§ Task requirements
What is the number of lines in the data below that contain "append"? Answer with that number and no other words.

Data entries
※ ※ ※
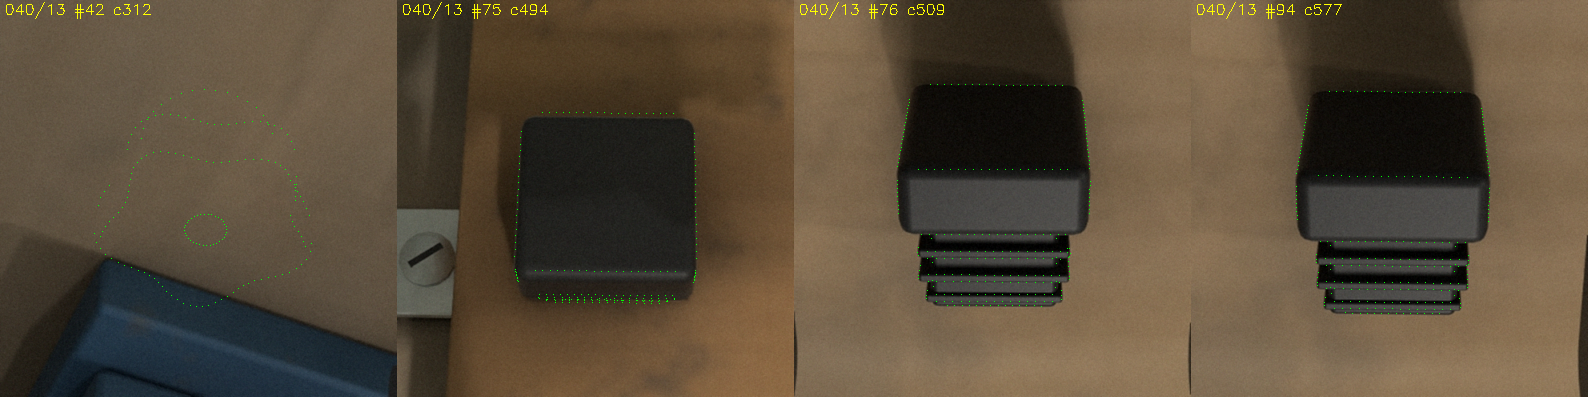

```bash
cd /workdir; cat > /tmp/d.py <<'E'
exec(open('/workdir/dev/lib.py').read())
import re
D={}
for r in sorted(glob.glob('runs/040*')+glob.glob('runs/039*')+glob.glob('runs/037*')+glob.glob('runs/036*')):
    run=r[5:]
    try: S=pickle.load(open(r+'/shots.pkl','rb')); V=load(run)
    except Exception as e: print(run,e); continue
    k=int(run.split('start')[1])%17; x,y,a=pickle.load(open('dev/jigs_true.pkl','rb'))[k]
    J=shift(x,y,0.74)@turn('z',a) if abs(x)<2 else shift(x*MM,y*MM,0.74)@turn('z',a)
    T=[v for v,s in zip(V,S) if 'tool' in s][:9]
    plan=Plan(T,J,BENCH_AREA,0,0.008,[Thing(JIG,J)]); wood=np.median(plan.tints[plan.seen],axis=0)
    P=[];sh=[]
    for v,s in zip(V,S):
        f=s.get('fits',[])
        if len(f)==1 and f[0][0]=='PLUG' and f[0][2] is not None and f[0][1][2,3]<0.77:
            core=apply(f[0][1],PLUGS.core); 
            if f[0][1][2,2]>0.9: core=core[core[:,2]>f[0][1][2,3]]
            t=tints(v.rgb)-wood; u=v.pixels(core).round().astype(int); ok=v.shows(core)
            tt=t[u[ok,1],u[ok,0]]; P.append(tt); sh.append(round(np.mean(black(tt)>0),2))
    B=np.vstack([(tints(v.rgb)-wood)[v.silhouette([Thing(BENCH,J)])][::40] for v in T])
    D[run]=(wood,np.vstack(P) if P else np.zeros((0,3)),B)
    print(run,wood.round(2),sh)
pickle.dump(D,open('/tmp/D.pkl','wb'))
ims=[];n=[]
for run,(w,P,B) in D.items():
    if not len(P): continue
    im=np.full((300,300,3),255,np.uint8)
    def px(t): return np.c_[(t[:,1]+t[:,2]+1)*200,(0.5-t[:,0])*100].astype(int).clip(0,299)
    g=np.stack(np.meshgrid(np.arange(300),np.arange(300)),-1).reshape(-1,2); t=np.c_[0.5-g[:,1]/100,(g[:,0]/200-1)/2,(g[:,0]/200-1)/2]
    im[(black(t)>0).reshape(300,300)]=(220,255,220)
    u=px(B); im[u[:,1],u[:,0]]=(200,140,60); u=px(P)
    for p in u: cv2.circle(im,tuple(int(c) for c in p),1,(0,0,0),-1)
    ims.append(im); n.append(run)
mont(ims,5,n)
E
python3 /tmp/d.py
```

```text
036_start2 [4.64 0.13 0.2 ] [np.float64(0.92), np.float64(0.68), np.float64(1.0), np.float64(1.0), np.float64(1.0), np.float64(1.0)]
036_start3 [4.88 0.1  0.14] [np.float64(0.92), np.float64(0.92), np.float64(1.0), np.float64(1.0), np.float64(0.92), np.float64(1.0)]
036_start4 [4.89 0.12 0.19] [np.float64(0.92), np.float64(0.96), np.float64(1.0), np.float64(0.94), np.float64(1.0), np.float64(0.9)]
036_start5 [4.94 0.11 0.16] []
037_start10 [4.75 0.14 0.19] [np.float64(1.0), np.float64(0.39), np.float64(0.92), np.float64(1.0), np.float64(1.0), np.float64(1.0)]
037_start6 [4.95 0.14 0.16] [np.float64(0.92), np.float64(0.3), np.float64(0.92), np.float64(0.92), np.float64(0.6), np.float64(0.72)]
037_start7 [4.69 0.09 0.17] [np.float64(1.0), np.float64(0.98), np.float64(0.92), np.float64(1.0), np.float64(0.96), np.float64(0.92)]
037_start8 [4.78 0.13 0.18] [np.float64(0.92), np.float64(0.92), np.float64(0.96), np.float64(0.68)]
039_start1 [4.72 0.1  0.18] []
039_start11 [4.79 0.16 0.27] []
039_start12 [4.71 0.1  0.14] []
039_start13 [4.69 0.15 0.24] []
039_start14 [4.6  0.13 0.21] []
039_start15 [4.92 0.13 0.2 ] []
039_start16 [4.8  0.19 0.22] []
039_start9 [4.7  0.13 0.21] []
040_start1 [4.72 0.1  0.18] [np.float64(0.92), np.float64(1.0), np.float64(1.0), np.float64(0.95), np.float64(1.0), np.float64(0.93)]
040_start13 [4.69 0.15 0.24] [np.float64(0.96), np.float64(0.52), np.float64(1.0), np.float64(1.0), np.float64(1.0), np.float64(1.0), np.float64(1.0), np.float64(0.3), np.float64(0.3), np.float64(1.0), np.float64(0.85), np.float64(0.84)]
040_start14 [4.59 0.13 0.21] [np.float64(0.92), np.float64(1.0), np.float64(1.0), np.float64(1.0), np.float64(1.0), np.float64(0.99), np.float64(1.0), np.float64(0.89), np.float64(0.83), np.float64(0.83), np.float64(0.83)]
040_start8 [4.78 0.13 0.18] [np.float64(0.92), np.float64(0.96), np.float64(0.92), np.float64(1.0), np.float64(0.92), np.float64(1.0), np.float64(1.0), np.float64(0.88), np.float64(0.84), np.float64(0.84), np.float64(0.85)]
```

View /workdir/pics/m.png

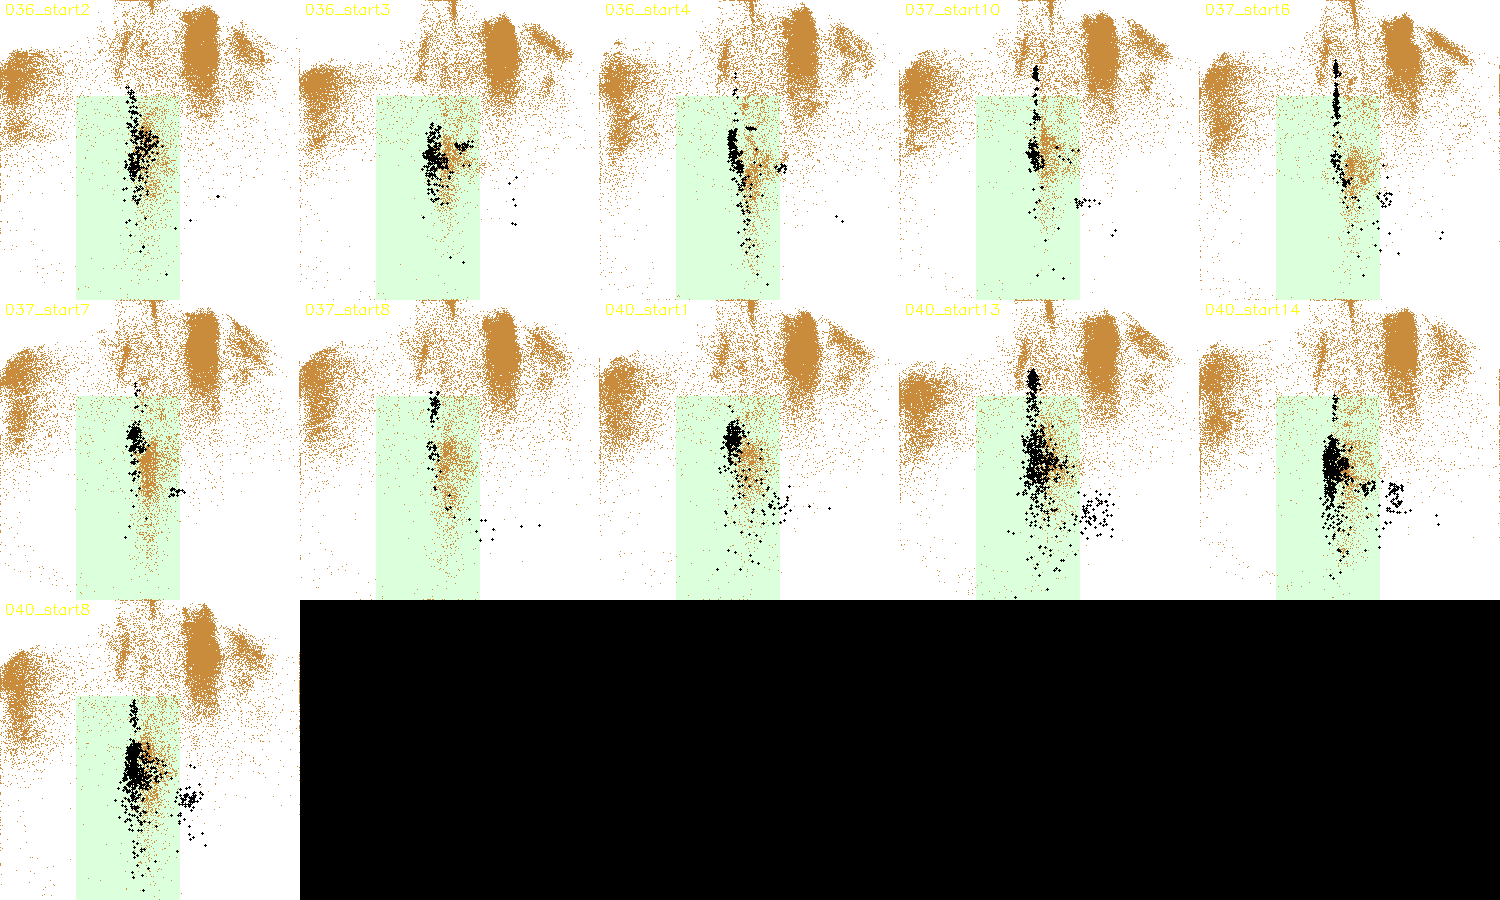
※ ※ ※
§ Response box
2